Then we get the c-continuation automaton ${\mathcal{C}}_E$ in Figure 4.

3.2. Equation Automaton as a Quotient of C-Continuation Automaton

Champarnaud and Ziadi [6] have proved that the equation automaton is a quotient of the c-continuation automaton. Let us consider the equivalence relation ${\equiv }_e$ defined by

$$\begin{array}{c}\hfill (x,c_x(E)){\equiv }_e(y,c_y(E))\iff h(c_x(E))\equiv h(c_y(E))\end{array}$$

(1)

Sometimes we write $x{\equiv }_{e}y\iff h(c_x(E))\equiv h(c_y(E))$.

Proposition 2.

The relation ${\equiv }_e$ is right-invariant, i.e., for all letters a in A, for all pairs of states $(x,c_x(E)),(y,c_y(E))$ in Q such that $(x,c_x(E)){\equiv }_e(y,c_y(E))$, we have: $\delta ((x,c_x(E)),a){/}_{{\equiv }_e}=\delta ((y,c_y(E)),a){/}_{{\equiv }_e}$.

Moreover, if two states are equivalent w.r.t. ${\equiv }_e$, then they are either both final or both non-final, since $(x,c_x(E))\in F\iff \lambda (c_x(E))=1\iff \lambda (h(c_x(E)))=1$.

The equivalence class of the state $(x,c_x(E))$ is represented by $C_x=h(c_x(E))$. Since the relation ${\equiv }_e$ is right-invariant, we can define the quotient automaton ${\mathcal{C}}_E{/}_{{\equiv }_e}=\langle Q_{{\equiv }_e},A_E,q_0,\delta ,F\rangle$ as follows:

• $Q_{{\equiv }_e}=\{C_x|x\in pos(E)\cup \{0\}\}$,
• $q_0=C_0$,
• $F=\{C_x|\lambda (c_x(E))=1\}$,
• $\delta (C_x,a)=\{C_y|h(y)=a\mathrm{and}{d}_y(c_x(E))\equiv c_y(E)\},\forall C_x\in Q_{{\equiv }_e}\mathrm{and} \forall a\in A_E$.

Theorem 3.

(Theorem 10 in [6]).
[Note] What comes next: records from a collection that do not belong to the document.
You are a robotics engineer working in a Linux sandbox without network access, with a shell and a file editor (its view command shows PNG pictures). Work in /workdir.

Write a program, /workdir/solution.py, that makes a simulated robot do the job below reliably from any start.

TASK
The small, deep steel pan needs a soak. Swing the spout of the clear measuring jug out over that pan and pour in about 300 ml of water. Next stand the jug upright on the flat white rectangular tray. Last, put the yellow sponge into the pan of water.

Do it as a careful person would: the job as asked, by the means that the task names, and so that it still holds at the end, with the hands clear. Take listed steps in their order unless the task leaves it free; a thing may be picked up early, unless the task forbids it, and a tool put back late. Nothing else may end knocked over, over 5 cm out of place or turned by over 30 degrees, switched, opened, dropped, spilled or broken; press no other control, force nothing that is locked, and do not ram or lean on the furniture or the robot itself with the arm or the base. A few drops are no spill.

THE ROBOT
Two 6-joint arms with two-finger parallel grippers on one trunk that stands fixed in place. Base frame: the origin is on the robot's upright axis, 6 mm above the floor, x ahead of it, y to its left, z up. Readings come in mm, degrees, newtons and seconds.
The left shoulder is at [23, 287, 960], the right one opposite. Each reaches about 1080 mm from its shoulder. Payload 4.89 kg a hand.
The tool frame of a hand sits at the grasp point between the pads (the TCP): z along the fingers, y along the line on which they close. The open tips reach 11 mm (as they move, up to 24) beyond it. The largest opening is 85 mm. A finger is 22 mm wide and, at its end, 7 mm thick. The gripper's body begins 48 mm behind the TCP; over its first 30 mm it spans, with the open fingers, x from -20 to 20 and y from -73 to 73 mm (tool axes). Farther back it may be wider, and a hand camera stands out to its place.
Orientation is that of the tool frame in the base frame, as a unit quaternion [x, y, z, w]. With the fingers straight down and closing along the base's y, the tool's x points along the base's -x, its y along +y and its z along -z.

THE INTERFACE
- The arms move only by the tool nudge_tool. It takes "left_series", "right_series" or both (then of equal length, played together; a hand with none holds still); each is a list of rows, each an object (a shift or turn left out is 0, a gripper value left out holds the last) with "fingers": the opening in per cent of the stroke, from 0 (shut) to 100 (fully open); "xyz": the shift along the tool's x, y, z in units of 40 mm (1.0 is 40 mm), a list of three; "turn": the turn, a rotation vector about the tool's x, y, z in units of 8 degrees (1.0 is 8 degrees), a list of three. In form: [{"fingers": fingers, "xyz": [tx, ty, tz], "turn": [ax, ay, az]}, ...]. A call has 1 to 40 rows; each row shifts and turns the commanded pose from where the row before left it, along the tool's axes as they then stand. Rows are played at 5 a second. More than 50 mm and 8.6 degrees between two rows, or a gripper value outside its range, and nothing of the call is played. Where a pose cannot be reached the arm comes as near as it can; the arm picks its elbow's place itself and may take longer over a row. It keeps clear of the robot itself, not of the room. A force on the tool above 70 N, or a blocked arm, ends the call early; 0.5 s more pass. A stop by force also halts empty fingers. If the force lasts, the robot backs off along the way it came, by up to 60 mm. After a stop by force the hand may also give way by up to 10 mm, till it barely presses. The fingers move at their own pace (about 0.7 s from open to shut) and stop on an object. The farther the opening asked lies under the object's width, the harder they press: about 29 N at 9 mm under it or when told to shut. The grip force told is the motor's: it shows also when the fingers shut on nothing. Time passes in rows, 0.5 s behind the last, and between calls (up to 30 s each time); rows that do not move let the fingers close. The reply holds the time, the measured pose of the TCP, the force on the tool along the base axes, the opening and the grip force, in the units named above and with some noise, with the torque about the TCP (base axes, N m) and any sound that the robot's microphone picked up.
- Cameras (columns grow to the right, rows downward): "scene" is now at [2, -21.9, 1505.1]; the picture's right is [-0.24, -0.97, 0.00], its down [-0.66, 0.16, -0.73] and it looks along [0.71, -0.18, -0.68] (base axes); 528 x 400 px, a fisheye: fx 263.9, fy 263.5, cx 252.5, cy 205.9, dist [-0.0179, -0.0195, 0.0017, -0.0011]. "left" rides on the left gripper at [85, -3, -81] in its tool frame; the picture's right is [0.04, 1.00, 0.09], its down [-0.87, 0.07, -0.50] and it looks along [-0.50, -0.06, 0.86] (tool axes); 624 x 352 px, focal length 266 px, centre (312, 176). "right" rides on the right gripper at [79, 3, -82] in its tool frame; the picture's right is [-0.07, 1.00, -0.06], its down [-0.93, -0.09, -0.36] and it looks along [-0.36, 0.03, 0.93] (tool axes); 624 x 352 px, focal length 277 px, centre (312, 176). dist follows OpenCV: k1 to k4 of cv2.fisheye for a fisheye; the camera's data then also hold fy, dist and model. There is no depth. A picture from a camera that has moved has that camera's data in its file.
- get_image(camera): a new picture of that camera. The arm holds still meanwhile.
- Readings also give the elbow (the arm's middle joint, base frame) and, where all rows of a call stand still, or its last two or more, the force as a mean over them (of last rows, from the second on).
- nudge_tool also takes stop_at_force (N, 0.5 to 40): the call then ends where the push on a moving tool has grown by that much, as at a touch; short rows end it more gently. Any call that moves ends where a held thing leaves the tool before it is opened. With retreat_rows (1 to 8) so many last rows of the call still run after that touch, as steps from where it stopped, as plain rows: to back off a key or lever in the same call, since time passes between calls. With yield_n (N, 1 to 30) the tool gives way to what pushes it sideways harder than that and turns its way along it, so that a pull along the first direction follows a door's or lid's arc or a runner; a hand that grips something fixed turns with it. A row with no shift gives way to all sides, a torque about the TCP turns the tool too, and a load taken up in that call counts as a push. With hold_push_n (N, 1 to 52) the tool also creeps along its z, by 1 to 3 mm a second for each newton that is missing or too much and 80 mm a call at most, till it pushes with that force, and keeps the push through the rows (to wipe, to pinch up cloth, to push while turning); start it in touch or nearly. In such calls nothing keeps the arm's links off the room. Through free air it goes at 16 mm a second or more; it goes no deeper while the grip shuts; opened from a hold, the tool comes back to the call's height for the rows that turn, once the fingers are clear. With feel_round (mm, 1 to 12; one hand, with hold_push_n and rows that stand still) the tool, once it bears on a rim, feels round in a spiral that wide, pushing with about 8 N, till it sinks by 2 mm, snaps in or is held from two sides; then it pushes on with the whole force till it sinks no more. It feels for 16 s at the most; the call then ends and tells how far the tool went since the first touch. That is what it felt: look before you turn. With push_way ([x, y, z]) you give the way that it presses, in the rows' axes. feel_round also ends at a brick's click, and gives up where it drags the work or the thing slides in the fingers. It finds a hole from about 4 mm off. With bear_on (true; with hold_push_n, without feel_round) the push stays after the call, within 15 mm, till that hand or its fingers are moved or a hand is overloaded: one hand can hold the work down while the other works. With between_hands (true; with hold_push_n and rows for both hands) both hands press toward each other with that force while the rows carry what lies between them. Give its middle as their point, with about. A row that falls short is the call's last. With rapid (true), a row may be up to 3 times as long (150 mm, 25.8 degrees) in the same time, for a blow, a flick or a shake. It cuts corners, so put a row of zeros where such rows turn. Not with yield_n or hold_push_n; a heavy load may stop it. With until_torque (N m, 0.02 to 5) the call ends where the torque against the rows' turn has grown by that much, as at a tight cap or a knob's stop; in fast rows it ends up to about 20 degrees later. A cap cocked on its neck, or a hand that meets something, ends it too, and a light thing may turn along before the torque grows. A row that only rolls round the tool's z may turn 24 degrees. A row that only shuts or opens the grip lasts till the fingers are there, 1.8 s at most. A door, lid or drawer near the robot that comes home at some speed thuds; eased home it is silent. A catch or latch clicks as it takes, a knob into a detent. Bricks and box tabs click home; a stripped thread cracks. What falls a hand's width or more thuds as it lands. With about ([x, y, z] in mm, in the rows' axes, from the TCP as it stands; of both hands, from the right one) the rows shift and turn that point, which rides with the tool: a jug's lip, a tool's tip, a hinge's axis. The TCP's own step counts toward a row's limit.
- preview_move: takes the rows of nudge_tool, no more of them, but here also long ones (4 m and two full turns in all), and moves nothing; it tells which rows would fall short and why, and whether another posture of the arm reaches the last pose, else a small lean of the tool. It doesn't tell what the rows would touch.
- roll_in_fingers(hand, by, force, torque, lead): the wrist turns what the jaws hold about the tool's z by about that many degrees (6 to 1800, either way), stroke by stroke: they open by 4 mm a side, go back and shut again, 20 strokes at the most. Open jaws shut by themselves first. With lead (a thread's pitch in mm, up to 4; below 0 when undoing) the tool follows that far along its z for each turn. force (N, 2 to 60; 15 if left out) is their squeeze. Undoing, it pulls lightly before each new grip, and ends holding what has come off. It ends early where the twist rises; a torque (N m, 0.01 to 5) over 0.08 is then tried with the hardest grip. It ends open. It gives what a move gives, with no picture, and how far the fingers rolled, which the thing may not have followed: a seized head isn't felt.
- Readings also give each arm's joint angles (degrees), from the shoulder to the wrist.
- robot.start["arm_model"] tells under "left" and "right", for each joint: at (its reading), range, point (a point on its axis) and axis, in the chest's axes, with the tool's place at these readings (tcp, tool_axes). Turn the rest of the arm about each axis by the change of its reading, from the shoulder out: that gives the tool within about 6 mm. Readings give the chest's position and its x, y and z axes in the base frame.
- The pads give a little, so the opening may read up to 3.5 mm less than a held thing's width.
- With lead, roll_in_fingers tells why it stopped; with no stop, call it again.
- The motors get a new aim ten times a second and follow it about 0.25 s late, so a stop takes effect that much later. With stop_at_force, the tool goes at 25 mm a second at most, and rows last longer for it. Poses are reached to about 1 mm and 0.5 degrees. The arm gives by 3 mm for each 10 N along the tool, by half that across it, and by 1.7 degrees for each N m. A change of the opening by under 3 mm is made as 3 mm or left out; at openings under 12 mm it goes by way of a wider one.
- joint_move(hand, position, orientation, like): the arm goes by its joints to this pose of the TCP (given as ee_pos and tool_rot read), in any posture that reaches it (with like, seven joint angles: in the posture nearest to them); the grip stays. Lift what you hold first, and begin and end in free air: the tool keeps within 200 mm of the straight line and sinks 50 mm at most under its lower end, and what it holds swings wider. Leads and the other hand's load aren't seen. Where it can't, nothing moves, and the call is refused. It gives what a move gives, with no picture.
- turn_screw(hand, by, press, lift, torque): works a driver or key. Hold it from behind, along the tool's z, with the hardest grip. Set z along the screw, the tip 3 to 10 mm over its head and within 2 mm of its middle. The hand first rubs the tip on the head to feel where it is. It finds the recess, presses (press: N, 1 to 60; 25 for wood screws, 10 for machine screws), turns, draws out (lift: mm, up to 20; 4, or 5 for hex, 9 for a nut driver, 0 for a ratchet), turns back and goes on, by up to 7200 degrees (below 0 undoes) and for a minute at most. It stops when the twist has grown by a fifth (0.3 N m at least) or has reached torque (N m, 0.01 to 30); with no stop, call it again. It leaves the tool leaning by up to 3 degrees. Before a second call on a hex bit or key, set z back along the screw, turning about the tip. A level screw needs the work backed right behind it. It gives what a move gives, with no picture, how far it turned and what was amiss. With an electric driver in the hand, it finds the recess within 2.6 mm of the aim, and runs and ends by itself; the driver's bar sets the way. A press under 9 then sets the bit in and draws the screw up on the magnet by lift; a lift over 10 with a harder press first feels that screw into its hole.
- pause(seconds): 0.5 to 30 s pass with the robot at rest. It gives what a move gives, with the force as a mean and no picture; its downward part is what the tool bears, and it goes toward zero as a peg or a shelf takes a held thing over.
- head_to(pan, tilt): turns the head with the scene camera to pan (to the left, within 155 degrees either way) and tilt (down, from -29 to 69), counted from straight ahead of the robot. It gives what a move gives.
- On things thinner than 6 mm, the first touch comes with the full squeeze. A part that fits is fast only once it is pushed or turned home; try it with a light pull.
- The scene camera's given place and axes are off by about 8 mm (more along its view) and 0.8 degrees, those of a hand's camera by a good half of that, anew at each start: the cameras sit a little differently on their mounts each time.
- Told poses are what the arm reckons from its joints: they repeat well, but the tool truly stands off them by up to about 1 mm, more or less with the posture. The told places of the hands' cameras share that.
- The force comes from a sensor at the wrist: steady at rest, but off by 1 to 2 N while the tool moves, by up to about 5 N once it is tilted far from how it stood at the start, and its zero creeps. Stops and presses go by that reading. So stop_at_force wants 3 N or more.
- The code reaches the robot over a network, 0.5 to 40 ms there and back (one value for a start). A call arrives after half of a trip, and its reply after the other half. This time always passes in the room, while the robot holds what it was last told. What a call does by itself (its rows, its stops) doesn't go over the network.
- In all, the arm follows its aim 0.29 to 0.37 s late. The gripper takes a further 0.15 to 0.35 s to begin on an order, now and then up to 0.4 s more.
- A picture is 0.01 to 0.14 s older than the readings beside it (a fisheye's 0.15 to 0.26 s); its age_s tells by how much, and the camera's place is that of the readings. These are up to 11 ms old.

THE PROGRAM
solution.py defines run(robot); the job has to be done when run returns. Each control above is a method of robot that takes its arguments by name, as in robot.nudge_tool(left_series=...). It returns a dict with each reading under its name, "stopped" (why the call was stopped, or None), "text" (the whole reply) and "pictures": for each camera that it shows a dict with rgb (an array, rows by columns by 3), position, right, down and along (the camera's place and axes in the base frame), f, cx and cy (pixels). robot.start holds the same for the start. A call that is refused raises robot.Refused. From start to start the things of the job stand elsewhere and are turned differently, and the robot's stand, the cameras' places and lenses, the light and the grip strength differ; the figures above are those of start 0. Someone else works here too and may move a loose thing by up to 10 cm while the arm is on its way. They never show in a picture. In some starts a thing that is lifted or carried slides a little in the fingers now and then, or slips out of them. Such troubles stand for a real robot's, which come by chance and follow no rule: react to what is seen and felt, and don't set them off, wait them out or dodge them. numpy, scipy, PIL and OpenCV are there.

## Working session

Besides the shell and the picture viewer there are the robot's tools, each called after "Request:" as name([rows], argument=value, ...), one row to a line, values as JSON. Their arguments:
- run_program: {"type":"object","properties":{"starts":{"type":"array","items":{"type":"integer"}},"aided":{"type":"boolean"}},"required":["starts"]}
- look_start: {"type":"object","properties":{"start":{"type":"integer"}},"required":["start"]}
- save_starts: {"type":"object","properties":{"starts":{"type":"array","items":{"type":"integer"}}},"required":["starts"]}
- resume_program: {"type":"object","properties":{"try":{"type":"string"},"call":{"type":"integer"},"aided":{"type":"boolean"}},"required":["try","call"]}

Let E be a regular expression. The automaton ${\mathcal{C}}_E{/}_{{\equiv }_e}$ deduced from the c-continuation automaton is isomorphic to the equation automaton ${\mathcal{E}}_E$.

We note that the number of states of ${\mathcal{E}}_E$ is majorized by $||E||+1$.

Example 4.

Let us consider the regular expression $E={(a^{\ast }+b{a}^{\ast }+b^{\ast })}^{\ast }$ from Example 1. There are three ${\equiv }_e$-equivalence classes when applying the function h that remove indices from letters for different c-continuations of E:

$\begin{array}{c}h(c_0(E))={(a^{\ast }+b{a}^{\ast }+b^{\ast })}^{\ast }\\ h(c_{a_1}(E))=h(c_{b_2}(E))=h(c_{a_3}(E))=a^{\ast }{(a^{\ast }+b{a}^{\ast }+b^{\ast })}^{\ast }\\ h(c_{b_4}(E))=b^{\ast }{(a^{\ast }+b{a}^{\ast }+b^{\ast })}^{\ast }\end{array}$

The c-continuation automaton ${\mathcal{C}}_E$ and the quotient automaton ${\mathcal{C}}_E{/}_{{\equiv }_e}$ which is isomorphic to the equation automaton ${\mathcal{E}}_E$ are schematized in Figure 5:

4. Allauzen and Mohri’s Algorithm

In [8], Allauzen and Mohri compute the equation automaton from the Thompson automaton of a regular expression E in $O(mlogm+m^2)$ time. Their algorithm is based on some combinations of $\epsilon$-transitions removal and Hopcroft’s algorithm for DFA minimization to the classical Thompson automata [13]. In the next, we briefly describe their method.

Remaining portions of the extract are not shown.